Pancreas divisum is a common congenital anatomical variation of the pancreas, an organ located behind the stomach that produces digestive enzymes and hormones. This variation involves an unusual drainage pattern of pancreatic fluids. Many individuals with pancreas divisum remain asymptomatic.
Anatomy and Development of Pancreas Divisum
The pancreas typically functions by producing digestive enzymes that flow into the small intestine through a system of ducts. In normal anatomy, the main pancreatic duct, known as the duct of Wirsung, merges with the common bile duct and drains into the duodenum (the first part of the small intestine) through a common opening called the major duodenal papilla. An accessory pancreatic duct, or duct of Santorini, may also be present, typically connecting to the minor duodenal papilla.
During fetal development, the pancreas forms from two separate embryonic components: a ventral bud and a dorsal bud, each possessing its own duct. Around the seventh or eighth week of gestation, these two buds and their ducts normally fuse together to form a single, unified pancreas with a single main pancreatic duct. Pancreas divisum occurs when this fusion process fails to complete, meaning the ventral and dorsal pancreatic ducts remain separate.
As a result of this non-fusion, the larger portion of the pancreas, derived from the dorsal bud, drains predominantly through the smaller accessory duct into the minor duodenal papilla. The smaller part of the pancreas, originating from the ventral bud, continues to drain through its duct into the major duodenal papilla. Since this is a developmental anomaly, pancreas divisum is a congenital condition.

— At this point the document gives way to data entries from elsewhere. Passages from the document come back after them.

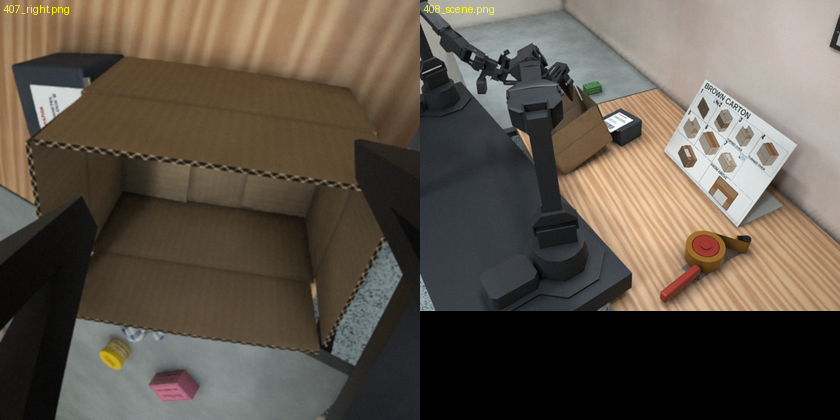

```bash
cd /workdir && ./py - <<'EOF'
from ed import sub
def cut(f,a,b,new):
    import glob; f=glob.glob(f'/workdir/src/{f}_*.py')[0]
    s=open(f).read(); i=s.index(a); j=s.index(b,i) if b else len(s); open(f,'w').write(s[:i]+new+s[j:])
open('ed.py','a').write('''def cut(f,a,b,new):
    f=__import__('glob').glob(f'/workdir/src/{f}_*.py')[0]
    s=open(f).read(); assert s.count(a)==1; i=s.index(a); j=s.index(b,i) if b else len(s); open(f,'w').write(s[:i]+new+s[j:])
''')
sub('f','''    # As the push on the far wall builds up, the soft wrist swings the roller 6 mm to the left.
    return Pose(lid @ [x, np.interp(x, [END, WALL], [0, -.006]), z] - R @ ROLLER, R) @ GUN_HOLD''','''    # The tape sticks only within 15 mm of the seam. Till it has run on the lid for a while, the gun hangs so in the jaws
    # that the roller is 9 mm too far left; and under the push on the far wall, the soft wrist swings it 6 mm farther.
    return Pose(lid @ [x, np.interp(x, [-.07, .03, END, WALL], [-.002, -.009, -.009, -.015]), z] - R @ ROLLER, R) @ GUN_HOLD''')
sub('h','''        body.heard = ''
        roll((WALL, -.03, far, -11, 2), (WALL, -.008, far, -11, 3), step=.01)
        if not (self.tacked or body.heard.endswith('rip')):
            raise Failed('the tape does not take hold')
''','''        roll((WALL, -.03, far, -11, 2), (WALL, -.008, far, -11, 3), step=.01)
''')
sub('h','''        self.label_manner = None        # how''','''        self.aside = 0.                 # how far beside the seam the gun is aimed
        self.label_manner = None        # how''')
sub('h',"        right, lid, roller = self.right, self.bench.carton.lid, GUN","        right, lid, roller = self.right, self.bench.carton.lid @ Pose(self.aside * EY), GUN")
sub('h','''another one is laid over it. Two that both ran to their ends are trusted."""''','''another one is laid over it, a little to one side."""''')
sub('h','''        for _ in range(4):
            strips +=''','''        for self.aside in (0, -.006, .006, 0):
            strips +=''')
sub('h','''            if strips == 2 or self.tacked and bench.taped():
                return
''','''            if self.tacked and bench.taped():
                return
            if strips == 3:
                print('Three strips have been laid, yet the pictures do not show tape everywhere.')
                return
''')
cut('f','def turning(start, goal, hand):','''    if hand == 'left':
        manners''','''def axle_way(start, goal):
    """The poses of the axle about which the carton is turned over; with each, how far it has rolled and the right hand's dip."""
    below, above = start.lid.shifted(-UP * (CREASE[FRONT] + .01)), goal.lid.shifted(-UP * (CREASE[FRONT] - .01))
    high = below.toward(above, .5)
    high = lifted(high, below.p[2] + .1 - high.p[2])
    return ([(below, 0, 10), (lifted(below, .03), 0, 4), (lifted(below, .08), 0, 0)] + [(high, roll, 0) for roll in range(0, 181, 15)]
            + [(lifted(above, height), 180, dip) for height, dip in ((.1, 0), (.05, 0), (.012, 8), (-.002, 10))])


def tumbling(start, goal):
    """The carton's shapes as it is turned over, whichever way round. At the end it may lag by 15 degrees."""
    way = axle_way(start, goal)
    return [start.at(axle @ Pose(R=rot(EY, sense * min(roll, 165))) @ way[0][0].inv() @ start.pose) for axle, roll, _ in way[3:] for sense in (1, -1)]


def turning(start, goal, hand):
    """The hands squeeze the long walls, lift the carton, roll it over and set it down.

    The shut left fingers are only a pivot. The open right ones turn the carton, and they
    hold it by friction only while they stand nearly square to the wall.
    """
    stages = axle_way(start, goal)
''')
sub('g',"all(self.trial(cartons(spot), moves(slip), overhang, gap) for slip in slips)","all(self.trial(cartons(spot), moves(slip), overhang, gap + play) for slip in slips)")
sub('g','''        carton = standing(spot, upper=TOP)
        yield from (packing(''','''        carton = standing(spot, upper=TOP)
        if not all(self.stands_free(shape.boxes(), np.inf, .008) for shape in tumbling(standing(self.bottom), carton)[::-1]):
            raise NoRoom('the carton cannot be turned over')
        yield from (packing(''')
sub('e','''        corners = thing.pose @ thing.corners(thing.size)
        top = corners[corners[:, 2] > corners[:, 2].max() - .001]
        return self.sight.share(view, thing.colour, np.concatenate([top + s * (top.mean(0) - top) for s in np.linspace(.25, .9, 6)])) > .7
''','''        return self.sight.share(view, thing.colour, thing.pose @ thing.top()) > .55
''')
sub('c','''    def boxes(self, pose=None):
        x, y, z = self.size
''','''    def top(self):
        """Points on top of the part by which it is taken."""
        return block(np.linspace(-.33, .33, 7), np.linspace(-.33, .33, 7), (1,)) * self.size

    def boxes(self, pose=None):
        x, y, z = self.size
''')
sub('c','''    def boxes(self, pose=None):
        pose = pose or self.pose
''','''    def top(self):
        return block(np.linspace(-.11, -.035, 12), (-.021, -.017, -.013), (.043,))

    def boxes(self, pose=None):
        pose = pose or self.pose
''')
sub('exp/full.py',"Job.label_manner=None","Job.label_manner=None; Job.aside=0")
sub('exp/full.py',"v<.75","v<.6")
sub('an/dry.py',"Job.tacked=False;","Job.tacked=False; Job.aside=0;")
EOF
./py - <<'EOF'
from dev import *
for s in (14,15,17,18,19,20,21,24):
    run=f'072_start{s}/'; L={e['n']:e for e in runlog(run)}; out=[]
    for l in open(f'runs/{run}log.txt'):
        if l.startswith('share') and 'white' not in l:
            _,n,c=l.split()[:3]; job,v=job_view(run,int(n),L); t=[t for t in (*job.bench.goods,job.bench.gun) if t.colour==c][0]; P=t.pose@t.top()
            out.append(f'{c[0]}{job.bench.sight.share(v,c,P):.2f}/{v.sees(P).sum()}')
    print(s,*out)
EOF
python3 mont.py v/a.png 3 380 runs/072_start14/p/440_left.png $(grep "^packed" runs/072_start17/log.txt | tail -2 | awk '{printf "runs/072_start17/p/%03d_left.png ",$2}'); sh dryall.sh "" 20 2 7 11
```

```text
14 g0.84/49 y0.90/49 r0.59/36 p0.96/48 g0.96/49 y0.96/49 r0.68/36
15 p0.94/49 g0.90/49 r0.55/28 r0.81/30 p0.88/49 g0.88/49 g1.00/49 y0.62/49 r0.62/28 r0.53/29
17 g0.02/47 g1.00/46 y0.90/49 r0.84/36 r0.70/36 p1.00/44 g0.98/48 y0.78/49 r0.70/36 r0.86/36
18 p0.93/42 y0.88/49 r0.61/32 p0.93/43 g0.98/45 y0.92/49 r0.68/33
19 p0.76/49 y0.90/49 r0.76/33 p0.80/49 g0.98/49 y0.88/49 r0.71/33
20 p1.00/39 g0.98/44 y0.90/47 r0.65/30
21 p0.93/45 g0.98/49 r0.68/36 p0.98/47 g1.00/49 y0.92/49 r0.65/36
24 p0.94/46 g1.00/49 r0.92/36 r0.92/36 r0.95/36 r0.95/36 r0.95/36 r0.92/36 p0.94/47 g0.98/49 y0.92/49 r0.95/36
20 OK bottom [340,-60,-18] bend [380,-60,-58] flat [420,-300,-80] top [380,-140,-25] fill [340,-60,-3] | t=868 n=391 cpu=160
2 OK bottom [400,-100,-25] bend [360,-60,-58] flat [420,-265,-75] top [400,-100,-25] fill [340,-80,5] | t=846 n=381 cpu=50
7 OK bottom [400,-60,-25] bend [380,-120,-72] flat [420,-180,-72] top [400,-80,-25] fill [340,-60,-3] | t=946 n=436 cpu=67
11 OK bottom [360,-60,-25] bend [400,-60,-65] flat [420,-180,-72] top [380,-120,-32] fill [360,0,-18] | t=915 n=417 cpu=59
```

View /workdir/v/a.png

Symptoms and Associated Conditions
In some cases, symptoms can develop because the minor papilla, responsible for draining the larger dorsal pancreatic duct, may be too narrow or small to effectively handle the volume of pancreatic fluid. This can create a “bottleneck” effect, leading to impaired drainage and increased pressure within the dorsal pancreatic duct.
The primary condition associated with symptomatic pancreas divisum is recurrent acute pancreatitis. When pancreatic enzymes, which are normally activated in the small intestine, back up into the pancreas due to inadequate drainage, they can prematurely activate and begin to digest the pancreatic tissue itself, leading to inflammation. Symptoms of acute pancreatitis typically include severe pain in the upper abdomen, which may spread to the back, along with nausea and vomiting. Other indicators can include fever, a rapid heart rate, or tenderness in the abdominal area.
Diagnosis and Treatment Approaches
Pancreas divisum is frequently identified incidentally when medical imaging is performed for other reasons. Imaging techniques like CT scans or standard MRI scans can sometimes reveal this anatomical variation. Magnetic Resonance Cholangiopancreatography (MRCP) is considered the primary non-invasive diagnostic tool, as it provides detailed images of the pancreatic duct system. Using secretin during an MRCP can enhance visualization by stimulating pancreatic fluid production, making the ducts more apparent.
Endoscopic Retrograde Cholangiopancreatography (ERCP) is another accurate diagnostic method that can confirm the non-fusion of ducts, though it is more invasive than MRCP. Endoscopic ultrasound (EUS) also offers detailed imaging of the pancreatic ductal system and can aid in diagnosis.
Treatment for pancreas divisum is typically reserved for individuals who experience symptoms or complications, such as recurrent pancreatitis. For those with mild or no symptoms, conservative management is often recommended, focusing on observation, pain relief, and dietary adjustments like consuming low-fat meals. Pancreatic enzyme supplements may also be prescribed in some cases.
When symptoms are present, particularly recurrent pancreatitis, endoscopic therapy is often the first-line intervention. Endoscopic sphincterotomy of the minor papilla is a common procedure performed during an ERCP. This involves enlarging the opening of the minor papilla to improve the drainage of pancreatic fluids and prevent enzyme backup. Sometimes, a small tube called a stent is placed to help keep the opening clear. Recent studies, however, suggest that minor papilla sphincterotomy may not consistently reduce the risk of acute pancreatitis in all patients with pancreas divisum and recurrent pancreatitis. If endoscopic treatments are unsuccessful, surgical options, such as minor papilla sphincteroplasty or pancreaticojejunostomy, may be considered as a last resort to improve fluid flow and reduce inflammation.